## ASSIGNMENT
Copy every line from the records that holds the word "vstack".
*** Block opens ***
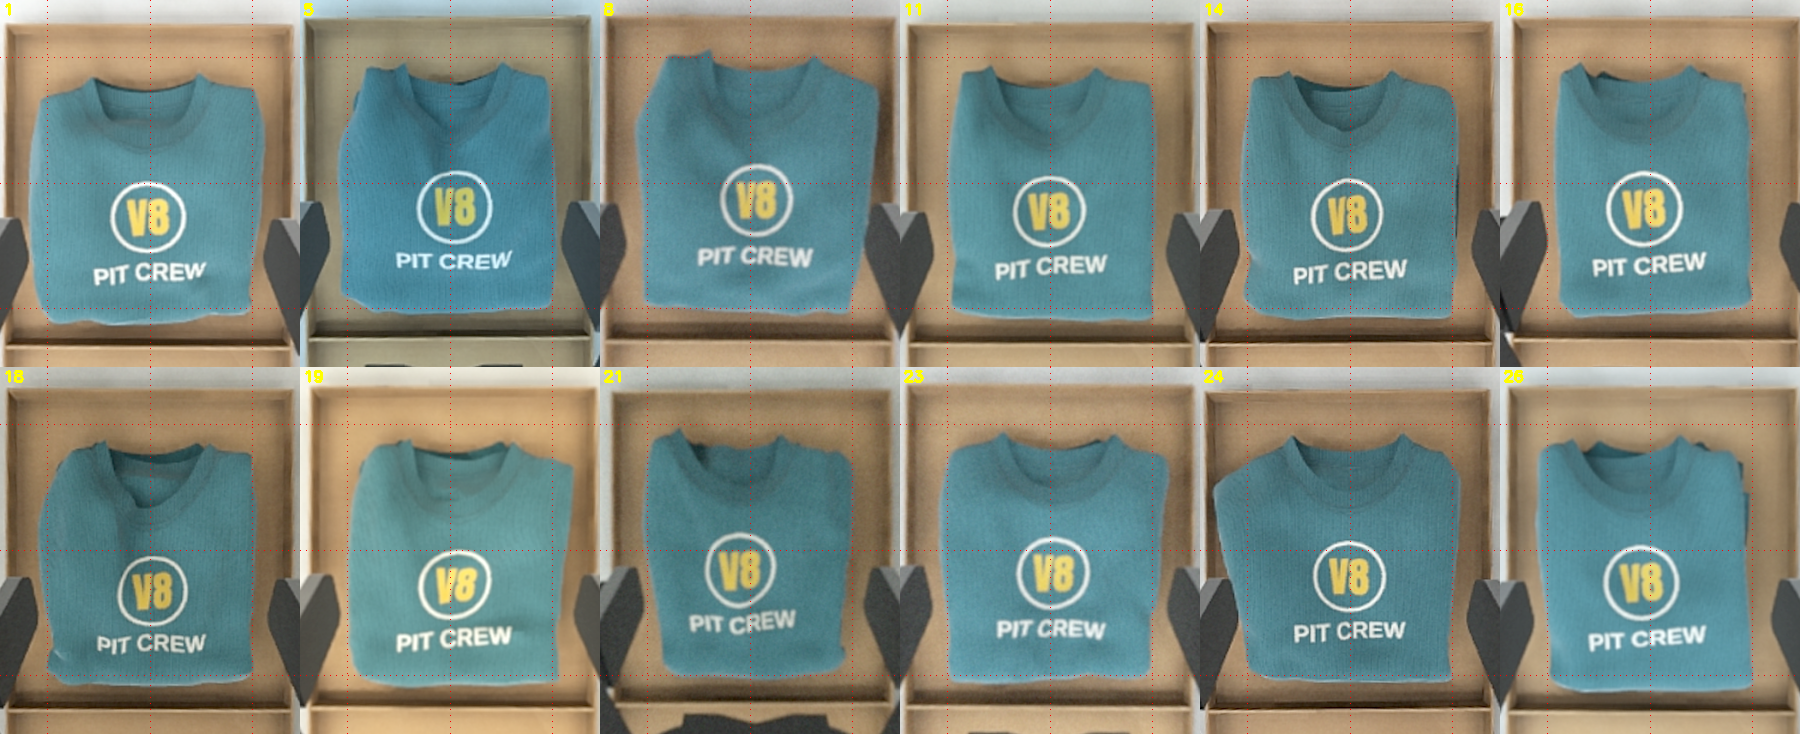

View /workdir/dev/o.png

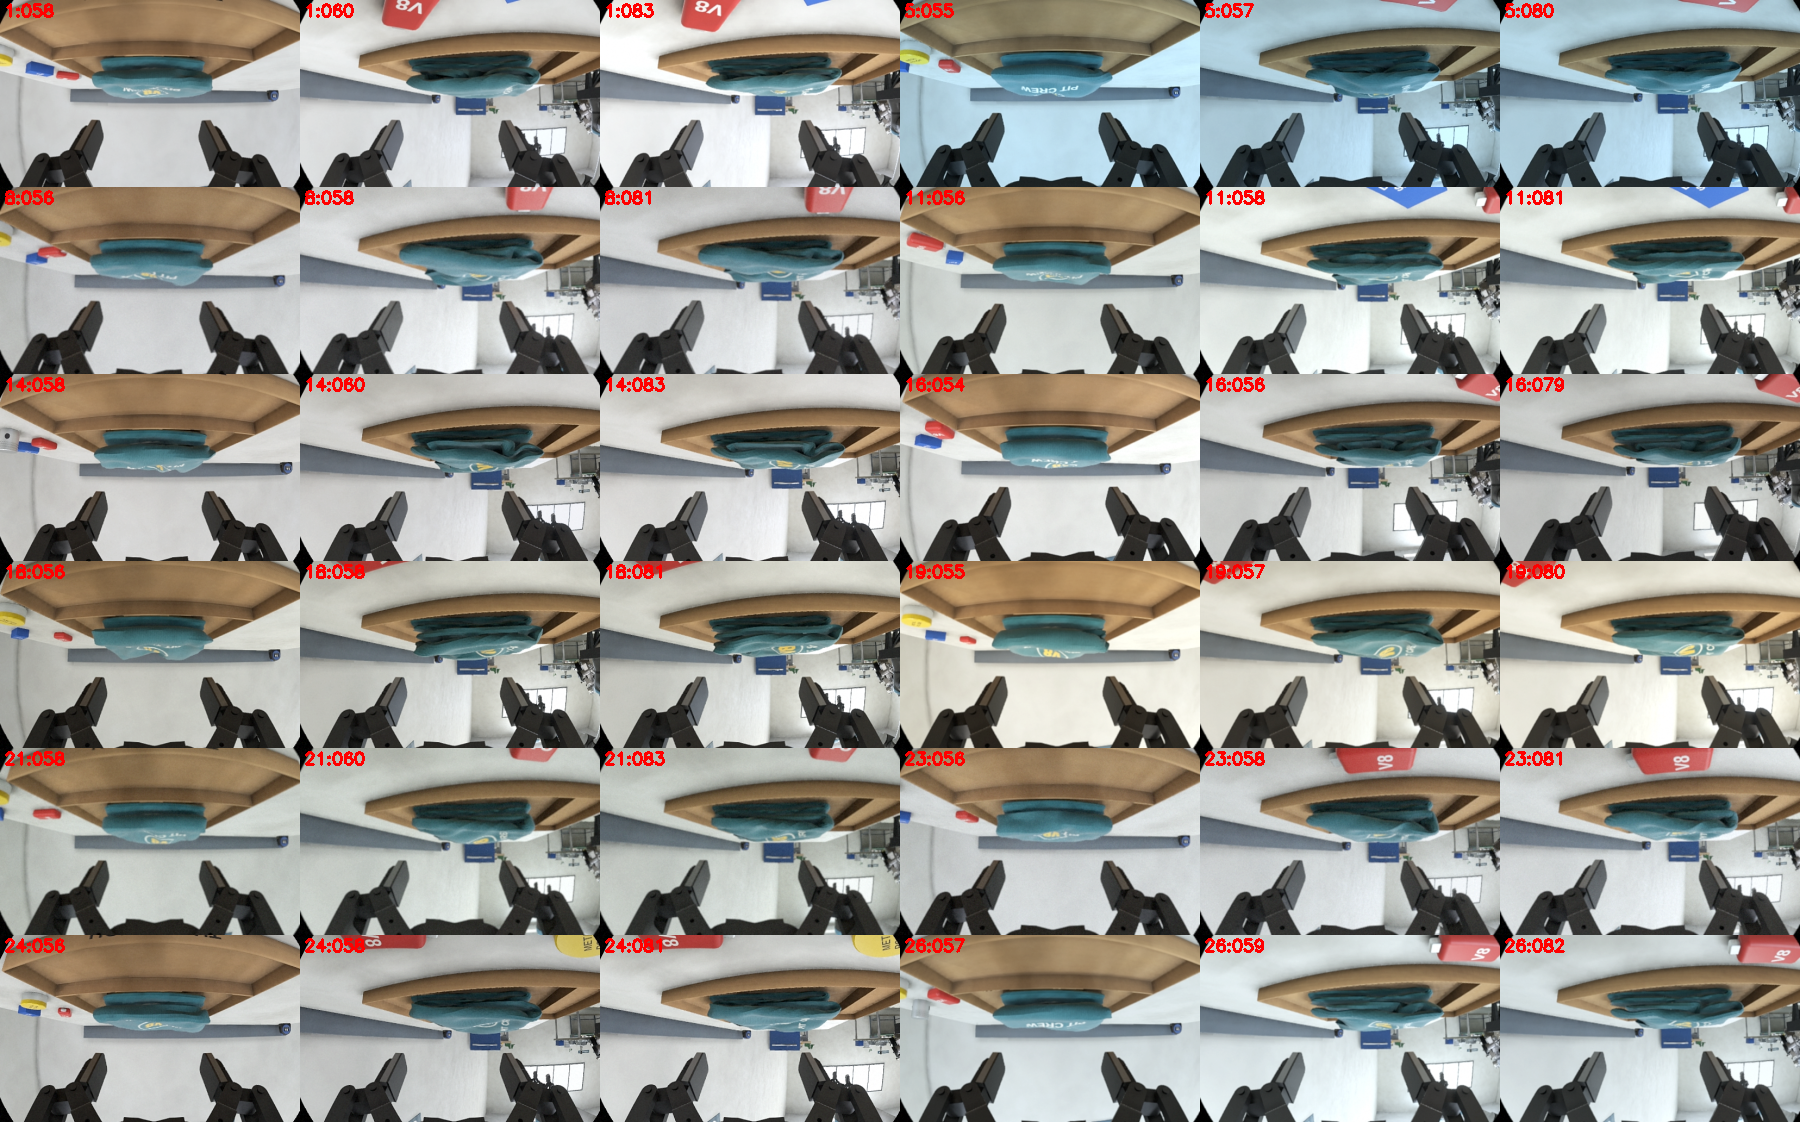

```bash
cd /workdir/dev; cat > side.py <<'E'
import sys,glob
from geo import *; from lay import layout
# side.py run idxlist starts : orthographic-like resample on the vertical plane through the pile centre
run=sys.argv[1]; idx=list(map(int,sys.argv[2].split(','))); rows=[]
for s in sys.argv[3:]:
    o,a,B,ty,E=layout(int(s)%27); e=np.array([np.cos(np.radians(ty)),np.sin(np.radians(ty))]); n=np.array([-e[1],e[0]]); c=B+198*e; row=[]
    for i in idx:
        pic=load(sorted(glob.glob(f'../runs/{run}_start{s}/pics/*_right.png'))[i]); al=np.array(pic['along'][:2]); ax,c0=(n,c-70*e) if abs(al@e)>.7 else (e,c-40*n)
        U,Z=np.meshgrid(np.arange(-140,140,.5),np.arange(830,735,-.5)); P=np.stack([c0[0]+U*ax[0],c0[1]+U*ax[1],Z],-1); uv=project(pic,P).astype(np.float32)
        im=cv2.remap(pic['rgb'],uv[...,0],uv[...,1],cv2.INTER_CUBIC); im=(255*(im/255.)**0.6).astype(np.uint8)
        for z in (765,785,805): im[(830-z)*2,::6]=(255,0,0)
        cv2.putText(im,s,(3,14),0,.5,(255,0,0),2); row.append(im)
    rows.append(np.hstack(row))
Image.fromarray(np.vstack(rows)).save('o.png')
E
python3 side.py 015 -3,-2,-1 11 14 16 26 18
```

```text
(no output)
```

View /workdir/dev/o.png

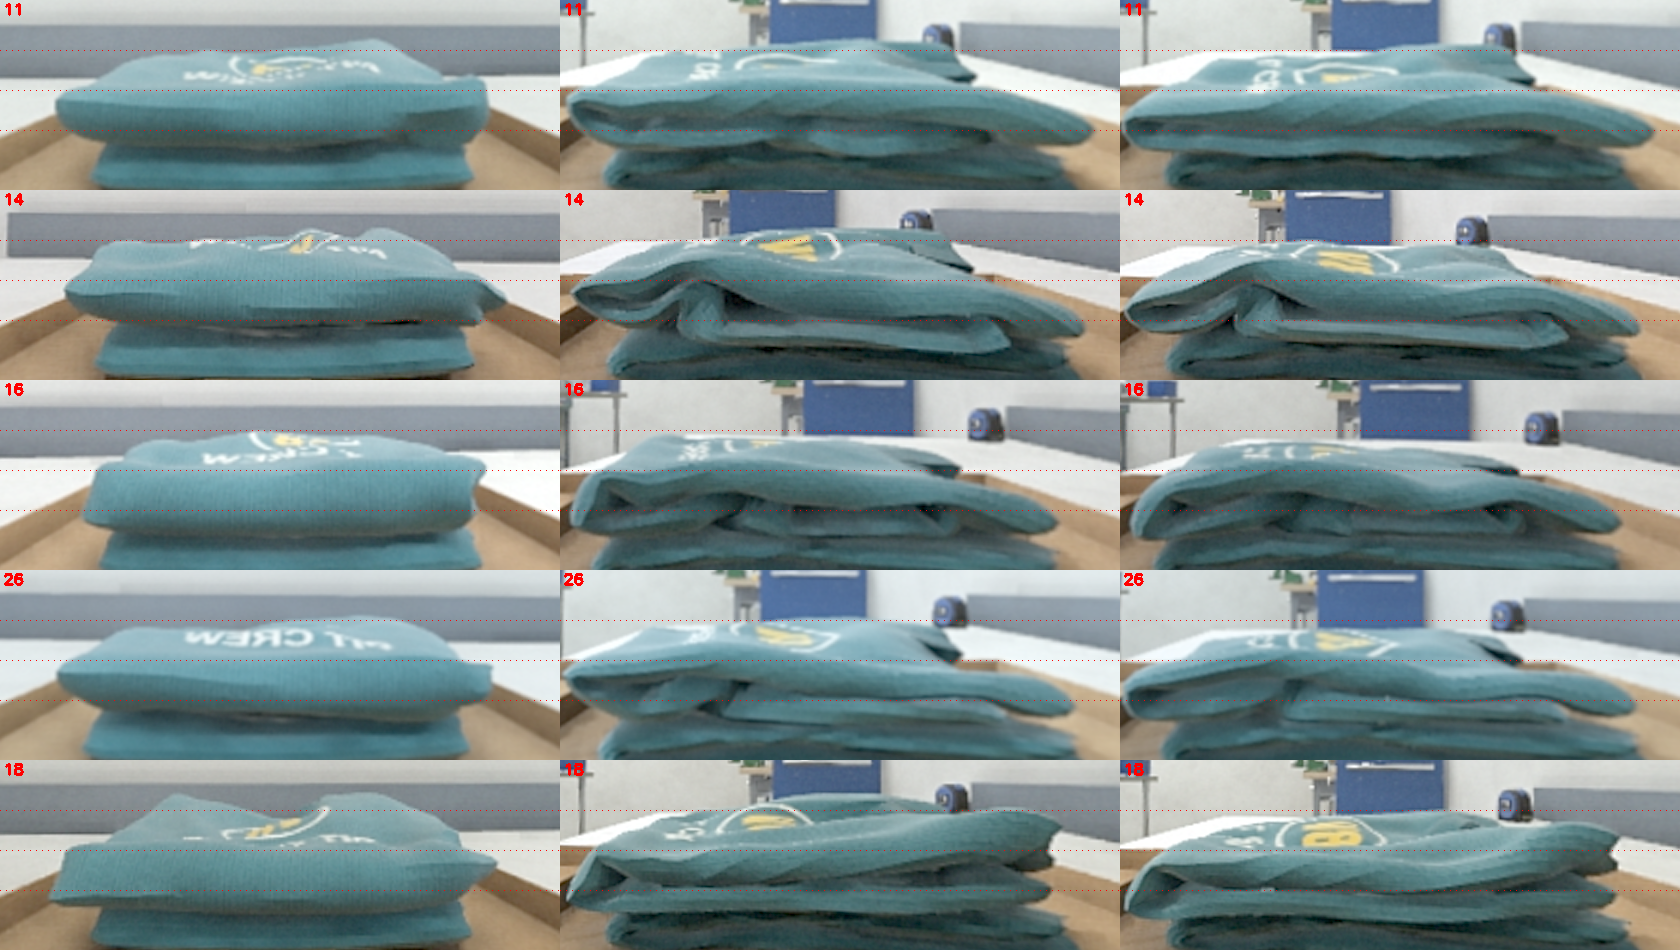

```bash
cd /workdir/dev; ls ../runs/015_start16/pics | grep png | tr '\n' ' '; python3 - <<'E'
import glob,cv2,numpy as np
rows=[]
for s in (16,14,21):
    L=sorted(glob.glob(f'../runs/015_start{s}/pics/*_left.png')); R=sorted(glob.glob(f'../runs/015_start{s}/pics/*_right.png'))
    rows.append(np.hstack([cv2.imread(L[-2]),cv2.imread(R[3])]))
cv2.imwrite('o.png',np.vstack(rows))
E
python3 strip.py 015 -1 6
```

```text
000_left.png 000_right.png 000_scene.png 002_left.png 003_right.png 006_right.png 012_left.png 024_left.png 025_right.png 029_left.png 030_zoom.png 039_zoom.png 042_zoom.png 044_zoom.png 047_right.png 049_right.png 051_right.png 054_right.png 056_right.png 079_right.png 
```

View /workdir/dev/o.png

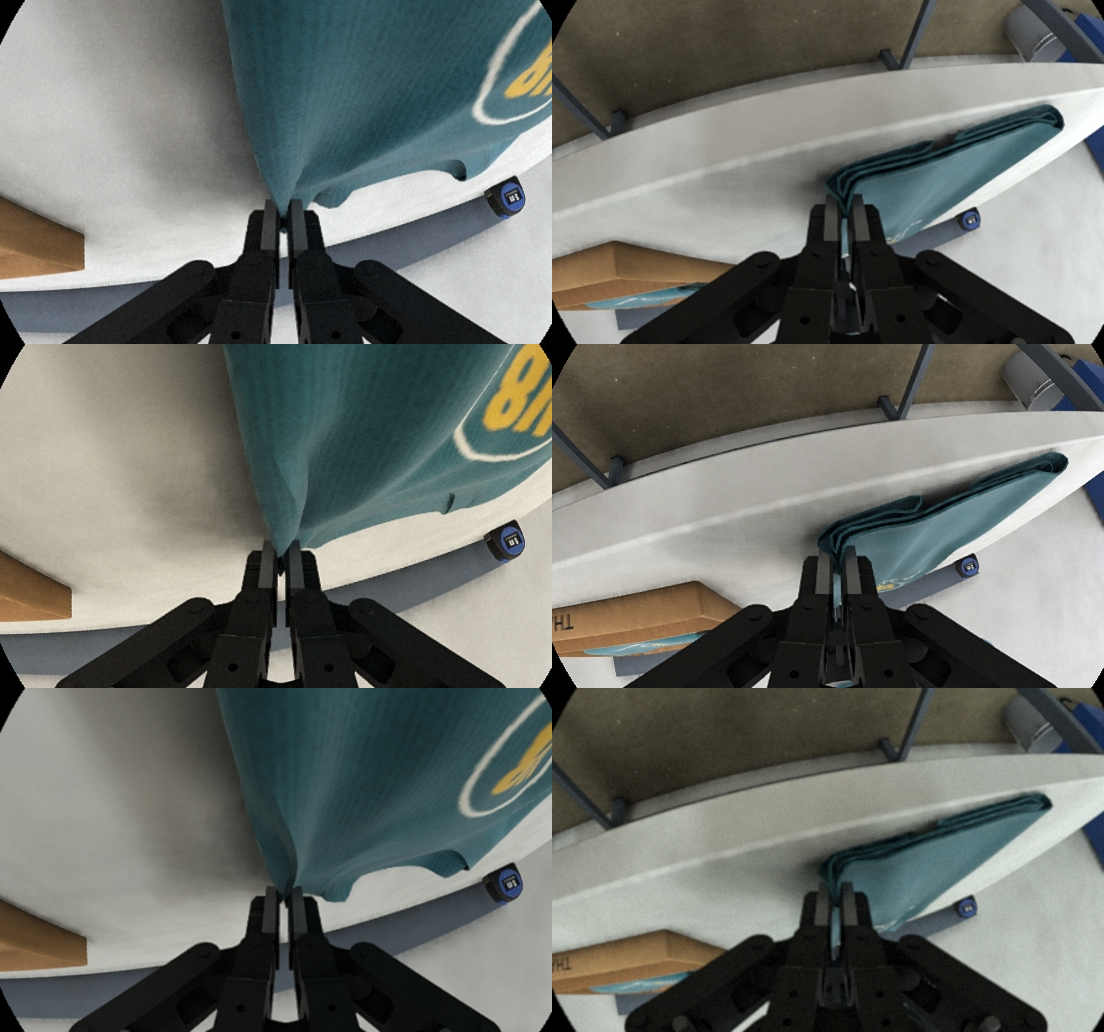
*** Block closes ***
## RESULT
Image.fromarray(np.vstack(rows)).save('o.png')
cv2.imwrite('o.png',np.vstack(rows))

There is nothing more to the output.